Arbeitsplätze sind wichtig und gut das es sie gibt, eines ist jedoch ein trauriger Fakt das solche Mengen von Paketen entstehen ob sie nun "wirklich benötigt werden oder nicht" (Grundversorgung !).
Der/die Besteller und der/die Kunde(n) trägt einen großen wie maßgeblichen Teil dazu bei das sie so überbordend entstehen !

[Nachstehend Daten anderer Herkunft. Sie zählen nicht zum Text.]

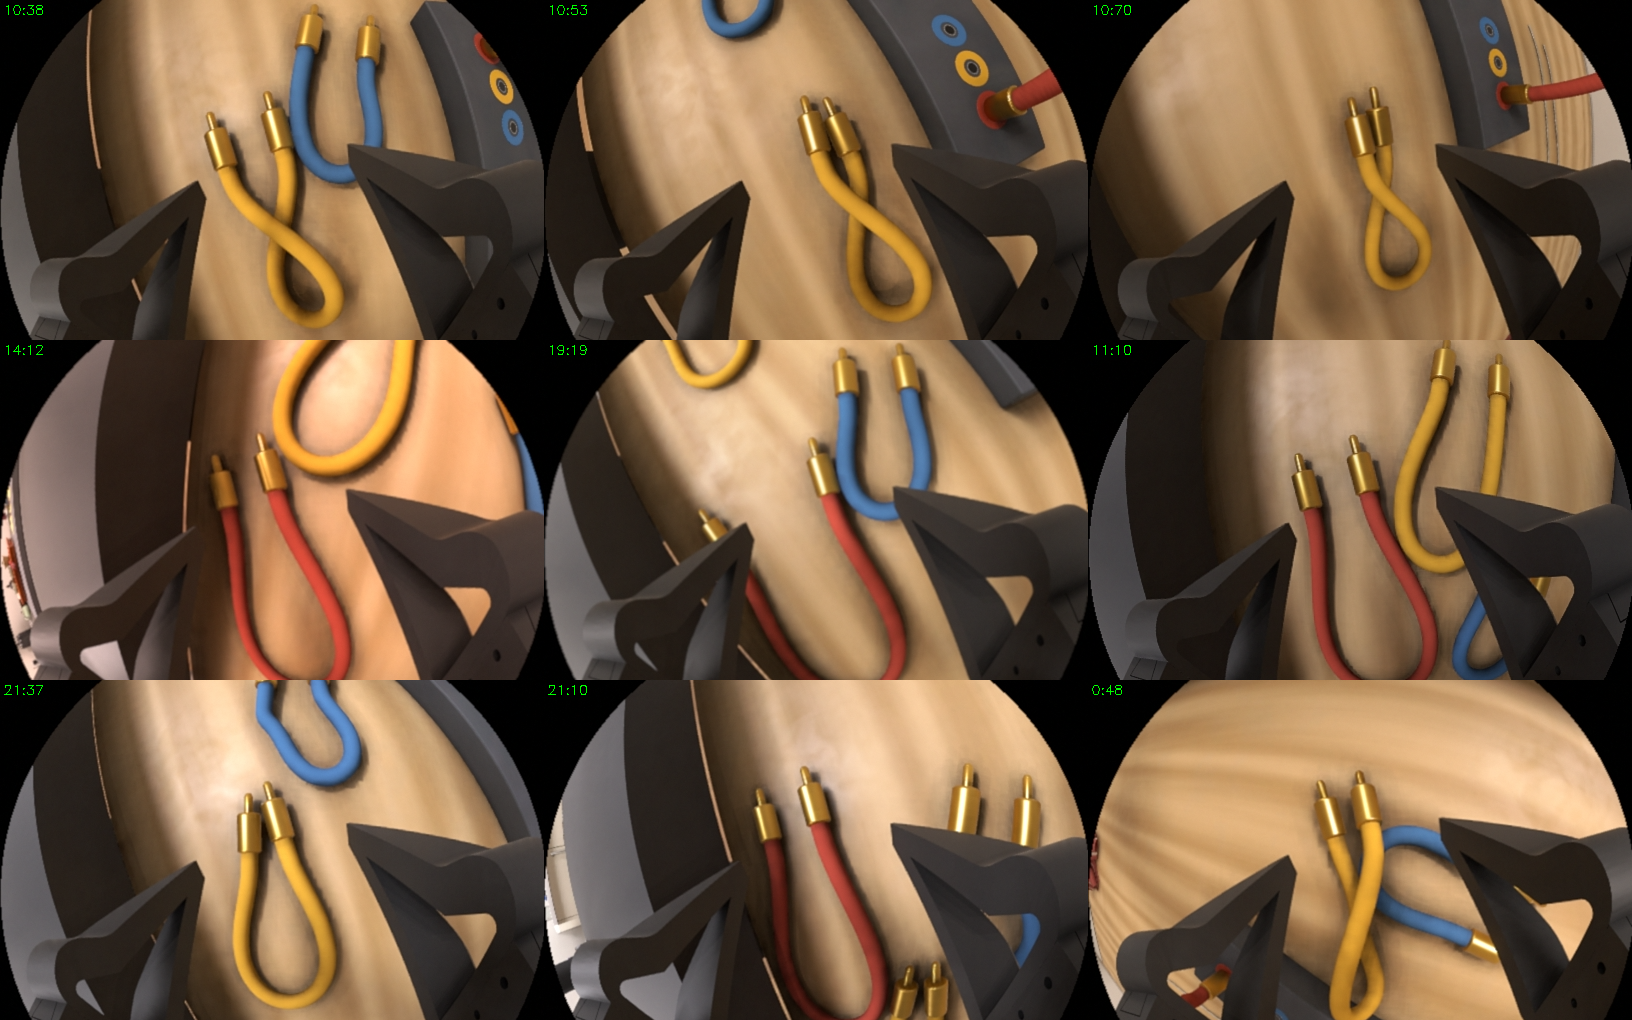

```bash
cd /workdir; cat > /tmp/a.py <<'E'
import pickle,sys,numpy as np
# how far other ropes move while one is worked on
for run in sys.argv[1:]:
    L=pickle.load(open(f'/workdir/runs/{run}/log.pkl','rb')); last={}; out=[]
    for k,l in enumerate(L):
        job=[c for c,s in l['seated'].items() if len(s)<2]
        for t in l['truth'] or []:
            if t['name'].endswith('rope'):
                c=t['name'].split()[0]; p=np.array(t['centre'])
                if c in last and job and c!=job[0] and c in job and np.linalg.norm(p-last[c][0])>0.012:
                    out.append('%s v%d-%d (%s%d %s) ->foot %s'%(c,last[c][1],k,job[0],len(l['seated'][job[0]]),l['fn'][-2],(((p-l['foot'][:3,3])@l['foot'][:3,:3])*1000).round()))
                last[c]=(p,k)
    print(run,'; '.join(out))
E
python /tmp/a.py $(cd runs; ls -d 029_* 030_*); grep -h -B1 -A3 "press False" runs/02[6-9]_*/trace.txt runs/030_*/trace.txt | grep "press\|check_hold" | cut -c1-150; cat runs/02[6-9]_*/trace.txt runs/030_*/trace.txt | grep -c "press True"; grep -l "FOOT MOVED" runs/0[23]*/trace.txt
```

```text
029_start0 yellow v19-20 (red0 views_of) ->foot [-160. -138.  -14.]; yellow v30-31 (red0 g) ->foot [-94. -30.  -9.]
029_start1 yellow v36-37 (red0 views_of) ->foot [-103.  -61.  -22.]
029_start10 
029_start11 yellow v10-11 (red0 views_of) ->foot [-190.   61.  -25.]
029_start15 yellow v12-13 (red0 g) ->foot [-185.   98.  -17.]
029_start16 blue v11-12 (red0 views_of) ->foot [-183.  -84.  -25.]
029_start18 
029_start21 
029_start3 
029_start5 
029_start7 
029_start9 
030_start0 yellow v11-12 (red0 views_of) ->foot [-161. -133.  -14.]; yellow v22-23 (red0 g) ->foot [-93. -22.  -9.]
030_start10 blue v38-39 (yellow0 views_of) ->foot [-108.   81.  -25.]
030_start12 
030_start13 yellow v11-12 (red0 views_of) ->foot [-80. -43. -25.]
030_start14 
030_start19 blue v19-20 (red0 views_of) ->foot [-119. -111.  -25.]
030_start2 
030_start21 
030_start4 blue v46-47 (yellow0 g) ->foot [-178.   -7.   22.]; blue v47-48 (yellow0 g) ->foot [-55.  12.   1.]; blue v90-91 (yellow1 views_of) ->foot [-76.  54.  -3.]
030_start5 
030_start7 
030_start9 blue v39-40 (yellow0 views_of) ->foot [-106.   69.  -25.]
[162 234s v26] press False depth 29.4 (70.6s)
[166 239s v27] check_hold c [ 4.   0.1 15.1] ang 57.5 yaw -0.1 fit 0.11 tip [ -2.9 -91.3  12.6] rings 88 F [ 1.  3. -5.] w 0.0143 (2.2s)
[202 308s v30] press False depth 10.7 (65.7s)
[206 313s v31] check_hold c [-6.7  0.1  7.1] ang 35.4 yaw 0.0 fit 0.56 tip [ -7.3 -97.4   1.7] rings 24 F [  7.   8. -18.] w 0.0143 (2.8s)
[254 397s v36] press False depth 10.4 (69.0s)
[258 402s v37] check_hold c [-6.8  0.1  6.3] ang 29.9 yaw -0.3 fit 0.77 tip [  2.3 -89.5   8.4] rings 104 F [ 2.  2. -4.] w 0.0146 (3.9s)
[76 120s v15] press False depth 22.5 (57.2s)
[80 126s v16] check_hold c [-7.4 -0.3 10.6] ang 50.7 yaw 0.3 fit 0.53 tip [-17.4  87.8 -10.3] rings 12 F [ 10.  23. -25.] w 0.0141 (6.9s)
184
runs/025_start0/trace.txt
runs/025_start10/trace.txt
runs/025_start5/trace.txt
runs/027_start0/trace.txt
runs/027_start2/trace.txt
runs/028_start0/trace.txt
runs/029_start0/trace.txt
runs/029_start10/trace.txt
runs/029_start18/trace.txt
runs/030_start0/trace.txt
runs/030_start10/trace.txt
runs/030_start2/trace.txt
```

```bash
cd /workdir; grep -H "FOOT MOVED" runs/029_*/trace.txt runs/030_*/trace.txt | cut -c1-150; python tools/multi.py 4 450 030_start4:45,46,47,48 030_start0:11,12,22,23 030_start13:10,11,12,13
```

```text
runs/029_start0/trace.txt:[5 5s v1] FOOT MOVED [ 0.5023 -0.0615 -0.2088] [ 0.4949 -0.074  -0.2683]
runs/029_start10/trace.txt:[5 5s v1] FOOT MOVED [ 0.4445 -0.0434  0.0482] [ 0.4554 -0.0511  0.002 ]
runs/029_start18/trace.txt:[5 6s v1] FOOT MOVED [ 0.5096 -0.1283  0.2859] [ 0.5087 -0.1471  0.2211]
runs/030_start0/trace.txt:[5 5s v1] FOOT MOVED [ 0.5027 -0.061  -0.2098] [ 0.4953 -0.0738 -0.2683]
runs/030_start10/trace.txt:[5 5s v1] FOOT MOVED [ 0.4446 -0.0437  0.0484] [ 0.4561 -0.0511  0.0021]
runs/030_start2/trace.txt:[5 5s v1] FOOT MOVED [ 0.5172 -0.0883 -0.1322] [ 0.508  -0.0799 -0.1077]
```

Leider ist es vielen Kunden und Bestellern "wurscht" ob diese Leute (Mitarbeiter) dreischichtigt hackeln müssen (es werden ja schon Sonntagsschichten in Betracht gezogen bzw. teils eingefordert) nur das jeder Online - Junky sein bestelltes bekommt, "wurscht" ist den Junky's ebenfalls das die Mitarbeiter körperlich und mental am Ende sind !
Die "Geiz ist Geil " Anteile der Gesellschaft sollten sich selbst dort hinstellen und die Füße aus dem Körper laufen müssen um mal zu begreifen wie sich das anfühlt !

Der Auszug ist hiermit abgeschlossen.